Materials and methods of research: the analysis of the anamnesis of mothers during pregnancy of 146 children and adolescents with hyperthyroidism. The control group consisted of 97 relatively healthy children under 18 whose parents agreed to participate. Statistical processing of the results was carried out using the statistical software packages SPSS 23 for Windows (IBM Corp. Armonk, NY, USA).

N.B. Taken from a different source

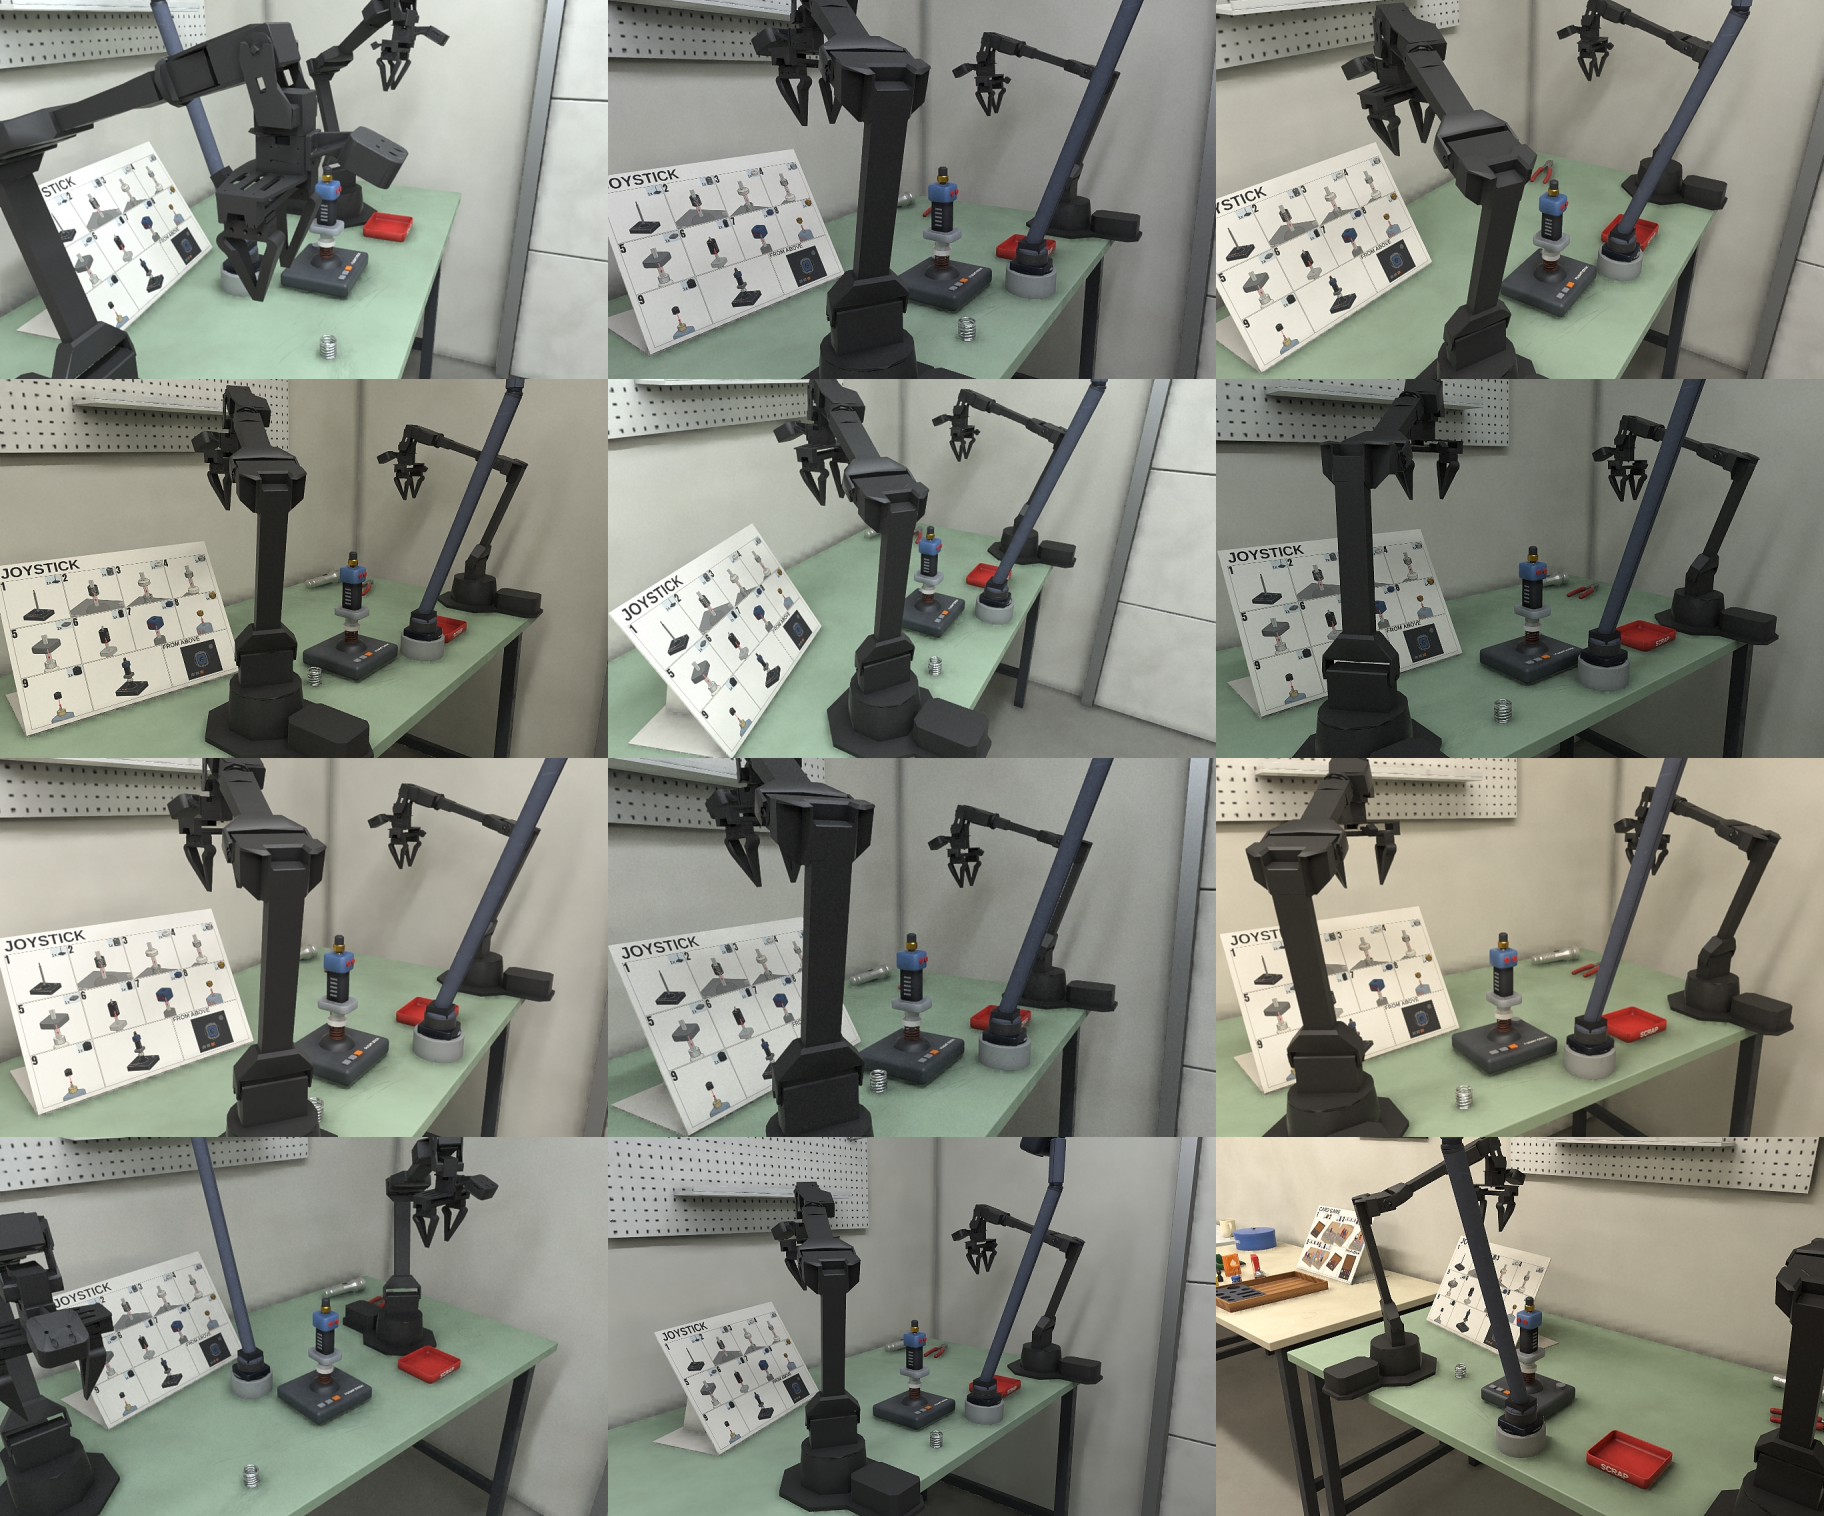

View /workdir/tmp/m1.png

Results: Analysis of the mothers anamnesis during pregnancy of children and adolescents with hyperthyroidism are presented in Table 1. The results obtained indicate that the presence of autoimmune thyroid disease in the mother increases the risk of developing hyperthyroidism in the child by 7.5-8.2 times (OR = 8.2 (95% CI 3.1-21.5), P<0.001), while endemic maternal goitre during pregnancy and systemic autoimmune diseases (OR = 2.6 (95% CI 0.7-9.4), P=0.69) is not a reliable provoking factor (OR = 1.4 (95% CI 0.5-3.8), P=0.36). In addition, overweight and obesity (OR = 3.9 (95% CI 1.1-13.6), P=0.03), as well as anemia of varying severity in pregnant women (OR = 5.8 (95% CI 2.2-15.4), P<0.001) may increase the risk of developing hyperthyroidism in children. At the same time, vitiligo (0.7%), type 2 diabetes mellitus (2.1%), polycystic ovary syndrome (0.7%) were diagnosed only in mothers whose children had hyperthyroidism.
n | % | Chi-square | р | ||
Graves disease | Hyperthyroidism | 11 | 7,5 | 0 | |
Control | 0 | 0 | |||
Autoimmune thyroiditis | Hyperthyroidism | 45 | 30,8 | <0,001 | *** |
Control | 5 | 5,2 | |||
Diffuse goitre endemic | Hyperthyroidism | 12 | 8,2 | 0,36 | |
Control | 6 | 6,2 | |||
Systemic autoimmune diseases | Hyperthyroidism | 11 | 7,5 | 0,69 | |
Control | 3 | 3,1 | |||
Vitiligo | Hyperthyroidism | 1 | 0,7 | 0 | |
Control | 0 | 0 | |||
Type 2 diabetes mellitus | Hyperthyroidism | 3 | 2,1 | 0 | |
Control | 0 | 0 | |||
Overweight, obesity | Hyperthyroidism | 16 | 11 | 0,03 | * |
Control | 3 | 3,1 | |||
Polycystic ovary syndrome | Hyperthyroidism | 1 | 0,7 | 0 | |
Control | 0 | 0 | |||
Anaemia | Hyperthyroidism | 35 | 24 | <0,001 | *** |
Control | 5 | 5,2 |
Conclusion: possible factors that increase the risk of developing hyperthyroidism in children living with iodine deficiency are the following maternal anamnestic indicators during pregnancy: Graves disease, autoimmune thyroiditis, overweight and obesity, anaemia of pregnancy, type 2 diabetes mellitus, vitiligo and polycystic ovary syndrome.